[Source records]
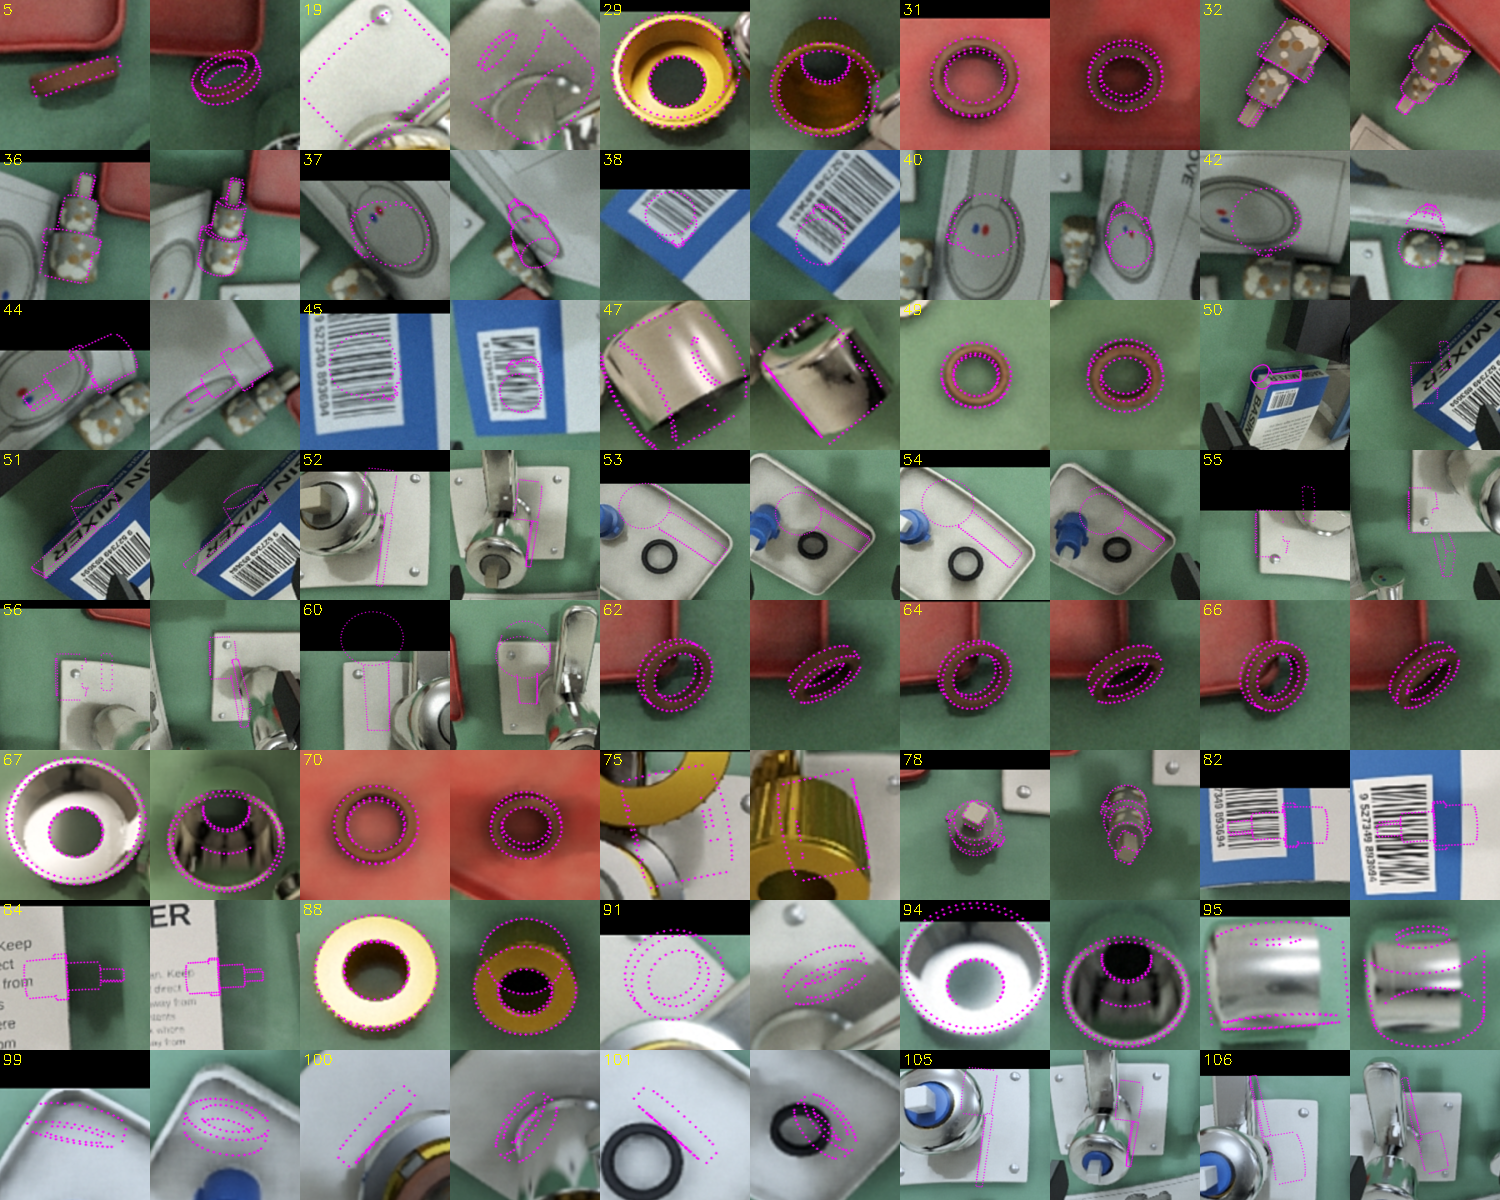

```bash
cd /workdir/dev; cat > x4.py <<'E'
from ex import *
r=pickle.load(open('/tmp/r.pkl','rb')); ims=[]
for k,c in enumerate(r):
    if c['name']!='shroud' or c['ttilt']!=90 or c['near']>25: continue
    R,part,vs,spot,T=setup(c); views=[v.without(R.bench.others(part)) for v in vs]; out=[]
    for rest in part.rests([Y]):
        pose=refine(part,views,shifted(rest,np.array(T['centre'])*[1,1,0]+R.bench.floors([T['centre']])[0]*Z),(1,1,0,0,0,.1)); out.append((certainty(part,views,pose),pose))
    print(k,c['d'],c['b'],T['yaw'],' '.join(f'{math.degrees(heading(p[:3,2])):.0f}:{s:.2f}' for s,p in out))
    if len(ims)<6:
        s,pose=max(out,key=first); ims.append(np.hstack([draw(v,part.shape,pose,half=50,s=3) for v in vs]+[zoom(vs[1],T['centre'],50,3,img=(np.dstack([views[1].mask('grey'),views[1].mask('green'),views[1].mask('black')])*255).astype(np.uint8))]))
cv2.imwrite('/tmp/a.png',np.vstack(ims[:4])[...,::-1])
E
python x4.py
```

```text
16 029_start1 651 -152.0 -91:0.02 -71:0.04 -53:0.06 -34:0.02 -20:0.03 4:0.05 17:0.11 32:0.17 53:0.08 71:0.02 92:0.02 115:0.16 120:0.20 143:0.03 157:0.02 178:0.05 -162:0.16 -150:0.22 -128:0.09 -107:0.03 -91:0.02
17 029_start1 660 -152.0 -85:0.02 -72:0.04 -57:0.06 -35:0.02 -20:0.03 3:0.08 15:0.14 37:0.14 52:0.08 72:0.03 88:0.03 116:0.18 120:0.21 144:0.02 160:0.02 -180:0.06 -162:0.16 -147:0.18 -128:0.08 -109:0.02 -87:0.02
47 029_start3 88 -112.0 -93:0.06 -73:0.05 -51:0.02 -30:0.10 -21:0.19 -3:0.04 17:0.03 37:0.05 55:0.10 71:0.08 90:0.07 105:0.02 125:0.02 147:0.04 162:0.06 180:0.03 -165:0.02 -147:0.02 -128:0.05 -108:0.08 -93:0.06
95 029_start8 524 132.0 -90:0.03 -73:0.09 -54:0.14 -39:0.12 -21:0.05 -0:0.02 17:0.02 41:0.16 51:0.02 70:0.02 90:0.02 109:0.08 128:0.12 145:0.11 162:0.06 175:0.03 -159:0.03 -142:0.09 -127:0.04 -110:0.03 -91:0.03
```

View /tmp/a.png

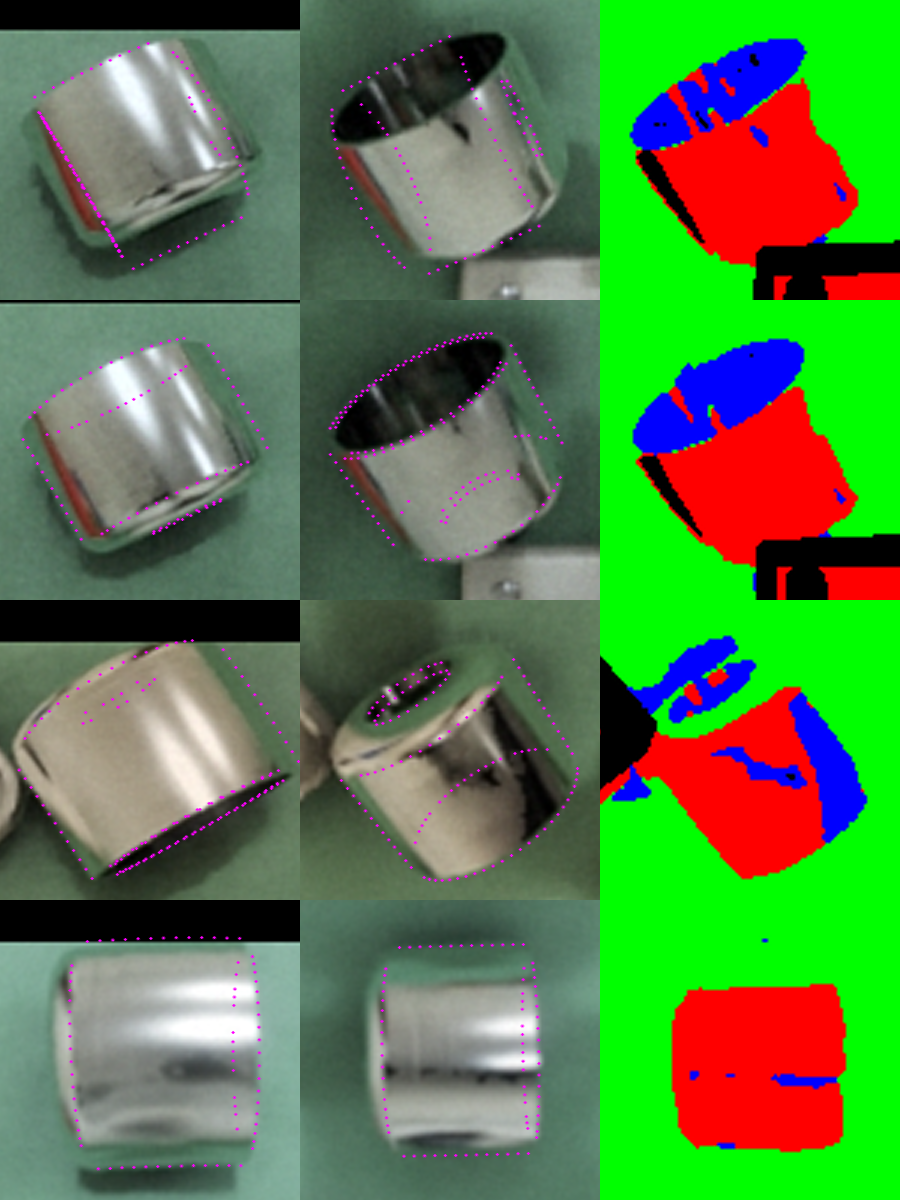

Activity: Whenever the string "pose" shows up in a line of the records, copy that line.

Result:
        pose=refine(part,views,shifted(rest,np.array(T['centre'])*[1,1,0]+R.bench.floors([T['centre']])[0]*Z),(1,1,0,0,0,.1)); out.append((certainty(part,views,pose),pose))
        s,pose=max(out,key=first); ims.append(np.hstack([draw(v,part.shape,pose,half=50,s=3) for v in vs]+[zoom(vs[1],T['centre'],50,3,img=(np.dstack([views[1].mask('grey'),views[1].mask('green'),views[1].mask('black')])*255).astype(np.uint8))]))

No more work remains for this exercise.